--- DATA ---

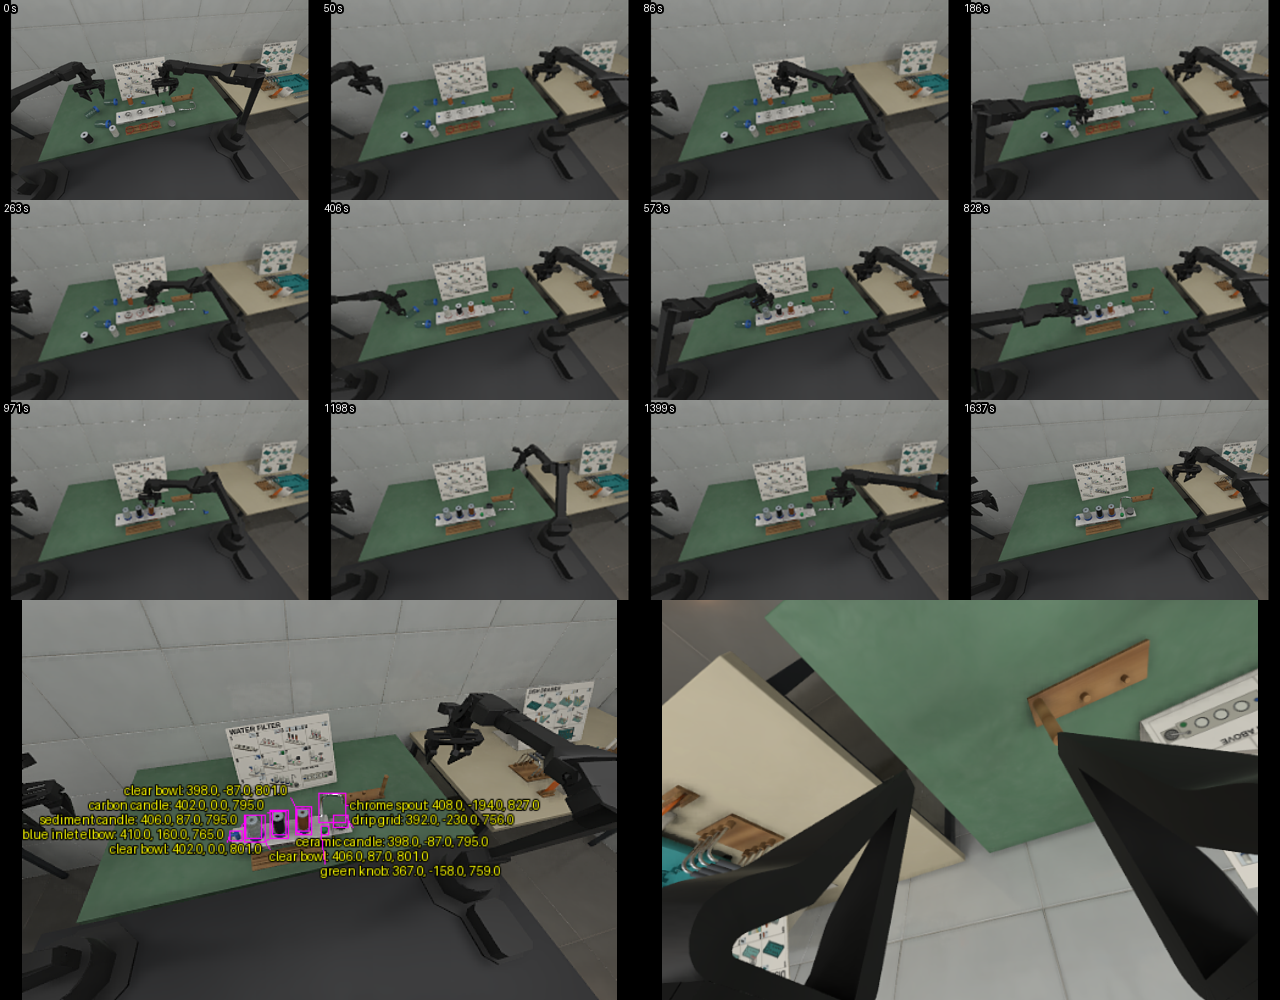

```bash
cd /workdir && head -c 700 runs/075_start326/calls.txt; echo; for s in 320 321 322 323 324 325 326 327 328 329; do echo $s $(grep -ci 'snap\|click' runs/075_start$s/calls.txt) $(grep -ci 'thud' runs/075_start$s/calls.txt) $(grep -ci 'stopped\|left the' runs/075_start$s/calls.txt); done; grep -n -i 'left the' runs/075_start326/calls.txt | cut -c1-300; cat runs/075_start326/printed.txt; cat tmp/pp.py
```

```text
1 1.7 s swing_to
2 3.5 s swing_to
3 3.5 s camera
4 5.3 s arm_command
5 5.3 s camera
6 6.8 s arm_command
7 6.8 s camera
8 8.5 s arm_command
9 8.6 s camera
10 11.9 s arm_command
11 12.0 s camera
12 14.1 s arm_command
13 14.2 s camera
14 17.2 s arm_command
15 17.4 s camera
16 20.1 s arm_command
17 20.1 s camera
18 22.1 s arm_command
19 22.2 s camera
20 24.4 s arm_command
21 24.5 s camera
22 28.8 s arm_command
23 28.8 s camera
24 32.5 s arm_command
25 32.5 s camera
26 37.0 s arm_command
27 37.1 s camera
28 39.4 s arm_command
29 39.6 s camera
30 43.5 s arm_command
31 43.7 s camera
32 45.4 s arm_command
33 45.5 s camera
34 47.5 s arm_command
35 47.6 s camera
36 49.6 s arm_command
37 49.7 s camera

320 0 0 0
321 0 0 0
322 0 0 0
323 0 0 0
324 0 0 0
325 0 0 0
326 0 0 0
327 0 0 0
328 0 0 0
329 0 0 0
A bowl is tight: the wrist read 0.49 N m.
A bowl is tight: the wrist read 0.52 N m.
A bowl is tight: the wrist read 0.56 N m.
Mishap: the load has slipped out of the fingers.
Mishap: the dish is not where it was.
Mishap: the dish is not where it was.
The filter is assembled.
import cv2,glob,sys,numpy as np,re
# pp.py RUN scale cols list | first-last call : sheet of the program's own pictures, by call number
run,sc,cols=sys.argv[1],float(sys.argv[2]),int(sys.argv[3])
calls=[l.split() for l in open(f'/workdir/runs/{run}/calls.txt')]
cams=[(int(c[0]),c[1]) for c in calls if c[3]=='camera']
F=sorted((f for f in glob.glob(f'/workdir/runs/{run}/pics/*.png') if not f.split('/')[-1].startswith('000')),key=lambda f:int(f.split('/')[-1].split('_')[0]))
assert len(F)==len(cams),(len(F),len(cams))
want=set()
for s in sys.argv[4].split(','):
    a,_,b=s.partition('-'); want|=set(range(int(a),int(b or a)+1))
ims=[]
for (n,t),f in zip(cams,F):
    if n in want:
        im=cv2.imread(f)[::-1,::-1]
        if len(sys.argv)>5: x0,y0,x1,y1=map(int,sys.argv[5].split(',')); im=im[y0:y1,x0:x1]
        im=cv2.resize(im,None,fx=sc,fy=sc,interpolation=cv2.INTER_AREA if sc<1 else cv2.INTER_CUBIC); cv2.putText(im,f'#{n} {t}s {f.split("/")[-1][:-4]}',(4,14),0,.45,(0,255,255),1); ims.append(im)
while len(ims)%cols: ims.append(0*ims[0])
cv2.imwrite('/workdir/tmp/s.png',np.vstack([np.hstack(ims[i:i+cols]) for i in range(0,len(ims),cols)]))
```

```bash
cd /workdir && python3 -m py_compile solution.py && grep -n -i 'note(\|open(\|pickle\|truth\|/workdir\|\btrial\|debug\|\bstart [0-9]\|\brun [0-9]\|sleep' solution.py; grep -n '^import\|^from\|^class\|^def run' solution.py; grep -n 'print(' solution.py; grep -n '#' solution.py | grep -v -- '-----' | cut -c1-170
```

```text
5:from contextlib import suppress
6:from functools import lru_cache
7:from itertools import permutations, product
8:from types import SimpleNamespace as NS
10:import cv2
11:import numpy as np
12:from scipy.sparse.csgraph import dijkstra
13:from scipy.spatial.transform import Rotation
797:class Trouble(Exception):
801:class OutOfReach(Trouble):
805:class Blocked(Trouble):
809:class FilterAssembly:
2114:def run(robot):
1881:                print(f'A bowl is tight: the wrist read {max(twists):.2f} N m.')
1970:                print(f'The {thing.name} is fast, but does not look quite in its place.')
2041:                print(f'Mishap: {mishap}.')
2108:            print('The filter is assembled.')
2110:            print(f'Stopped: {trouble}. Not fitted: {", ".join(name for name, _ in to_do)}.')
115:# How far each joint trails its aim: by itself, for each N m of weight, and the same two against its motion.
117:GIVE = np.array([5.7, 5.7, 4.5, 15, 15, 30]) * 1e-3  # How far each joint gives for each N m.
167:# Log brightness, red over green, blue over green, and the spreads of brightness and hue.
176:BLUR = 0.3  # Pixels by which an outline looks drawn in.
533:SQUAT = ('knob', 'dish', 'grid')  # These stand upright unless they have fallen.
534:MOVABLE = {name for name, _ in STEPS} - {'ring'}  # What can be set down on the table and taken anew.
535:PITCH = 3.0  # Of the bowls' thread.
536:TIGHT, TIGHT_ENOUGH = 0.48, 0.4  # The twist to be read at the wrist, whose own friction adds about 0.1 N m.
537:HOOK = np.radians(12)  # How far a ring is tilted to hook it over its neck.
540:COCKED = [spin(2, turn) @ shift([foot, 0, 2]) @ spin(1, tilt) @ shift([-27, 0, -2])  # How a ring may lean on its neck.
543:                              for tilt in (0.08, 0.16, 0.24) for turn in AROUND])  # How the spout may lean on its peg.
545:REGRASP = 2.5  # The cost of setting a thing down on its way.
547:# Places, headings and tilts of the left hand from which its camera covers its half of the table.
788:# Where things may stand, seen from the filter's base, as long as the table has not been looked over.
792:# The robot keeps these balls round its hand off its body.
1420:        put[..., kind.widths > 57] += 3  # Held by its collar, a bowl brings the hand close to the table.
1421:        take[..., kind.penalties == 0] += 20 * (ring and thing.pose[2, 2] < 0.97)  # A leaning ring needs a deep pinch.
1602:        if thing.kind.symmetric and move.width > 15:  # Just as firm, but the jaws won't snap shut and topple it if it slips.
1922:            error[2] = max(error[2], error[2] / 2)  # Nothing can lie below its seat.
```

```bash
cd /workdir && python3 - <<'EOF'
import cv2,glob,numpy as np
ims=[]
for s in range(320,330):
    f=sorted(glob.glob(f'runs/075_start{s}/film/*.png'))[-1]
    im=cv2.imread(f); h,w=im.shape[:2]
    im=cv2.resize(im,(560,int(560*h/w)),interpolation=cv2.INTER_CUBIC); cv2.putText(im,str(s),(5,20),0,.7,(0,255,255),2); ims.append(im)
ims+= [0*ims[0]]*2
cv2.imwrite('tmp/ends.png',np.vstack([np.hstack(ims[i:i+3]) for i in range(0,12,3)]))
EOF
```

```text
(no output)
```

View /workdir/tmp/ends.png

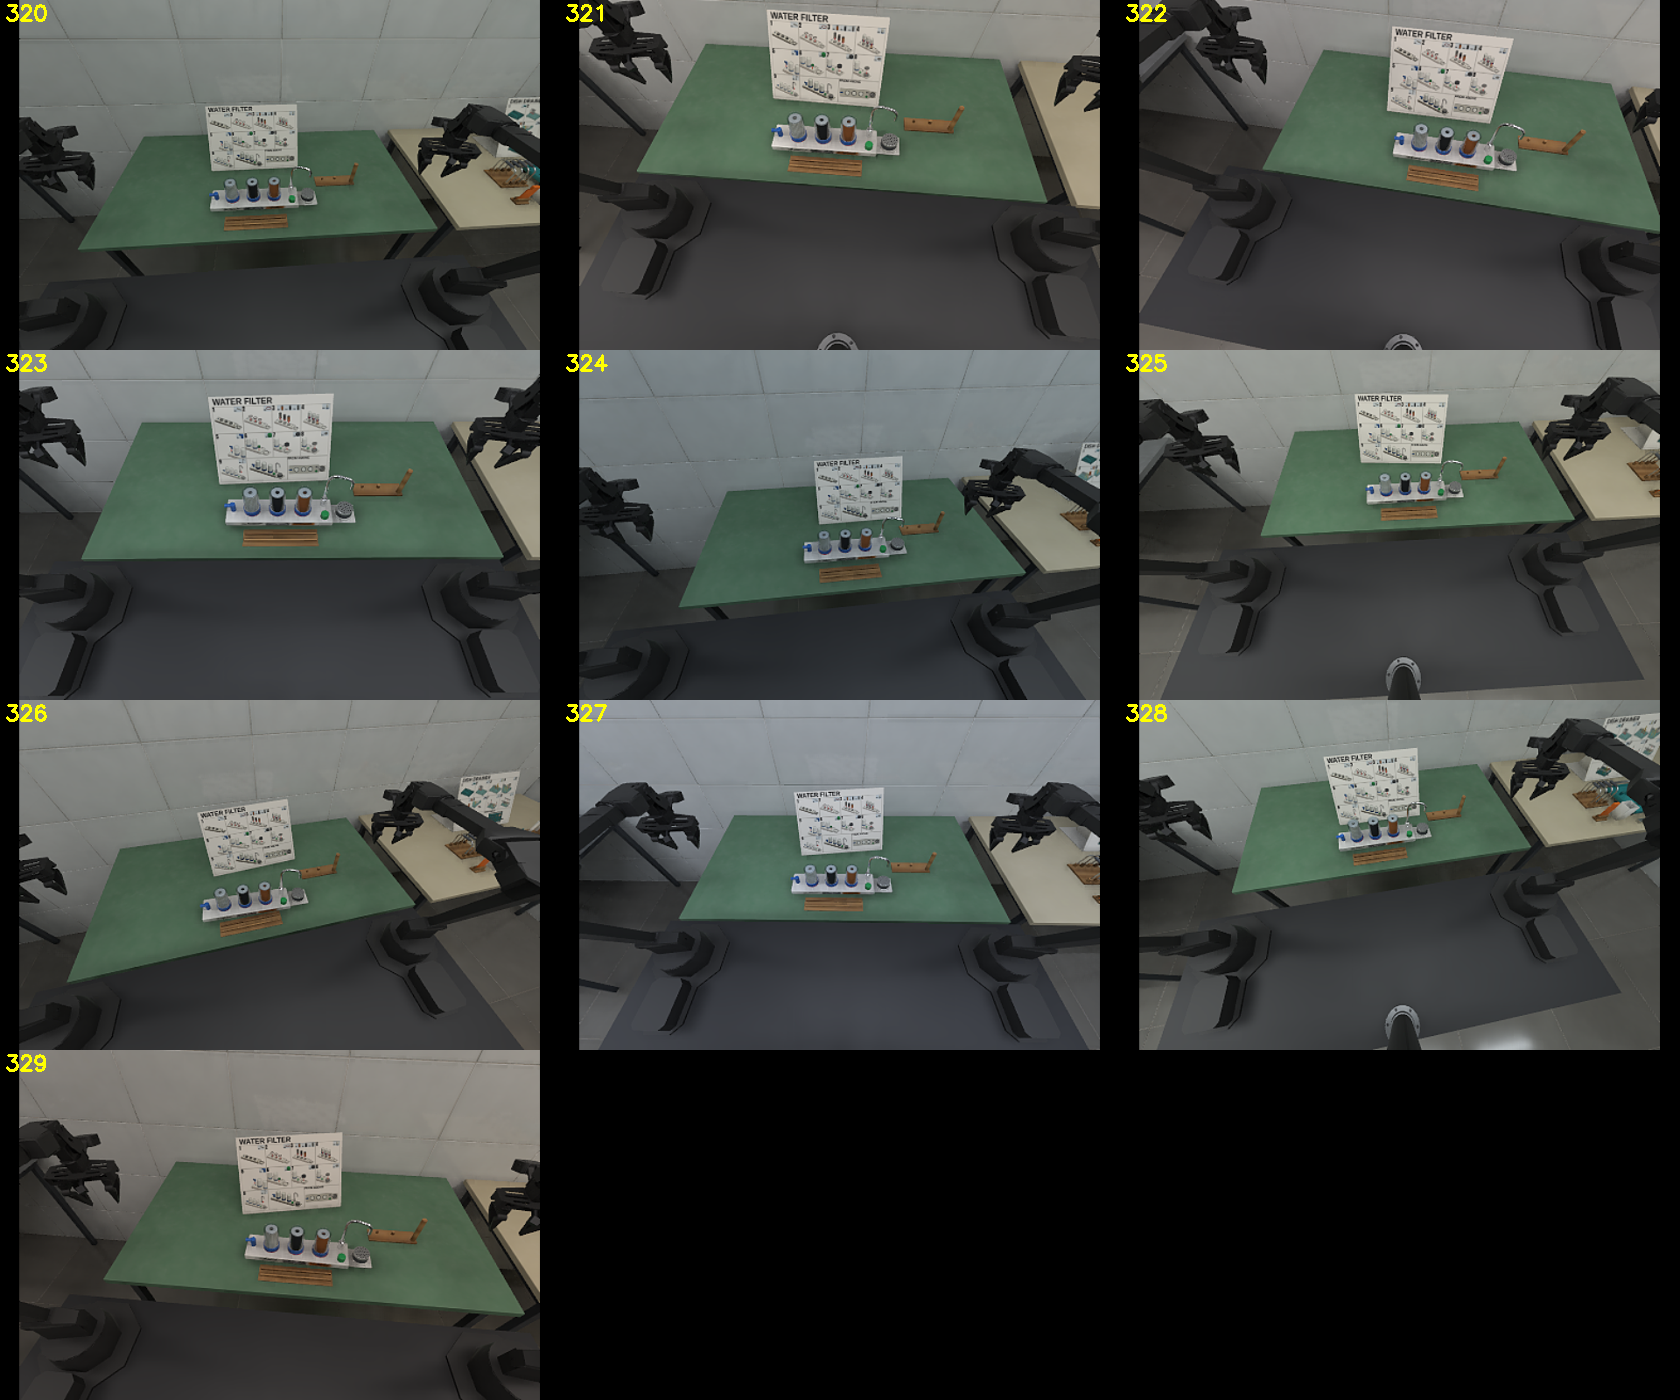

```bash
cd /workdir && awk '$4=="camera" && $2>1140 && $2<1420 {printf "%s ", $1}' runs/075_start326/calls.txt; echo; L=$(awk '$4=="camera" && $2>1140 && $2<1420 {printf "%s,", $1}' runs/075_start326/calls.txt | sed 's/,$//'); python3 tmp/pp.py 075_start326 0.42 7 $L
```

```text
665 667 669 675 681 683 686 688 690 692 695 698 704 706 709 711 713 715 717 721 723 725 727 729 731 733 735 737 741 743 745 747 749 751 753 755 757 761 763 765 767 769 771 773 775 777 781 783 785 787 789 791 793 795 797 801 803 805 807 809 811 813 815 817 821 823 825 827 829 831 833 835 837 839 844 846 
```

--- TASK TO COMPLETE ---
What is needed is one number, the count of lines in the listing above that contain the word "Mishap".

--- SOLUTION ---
4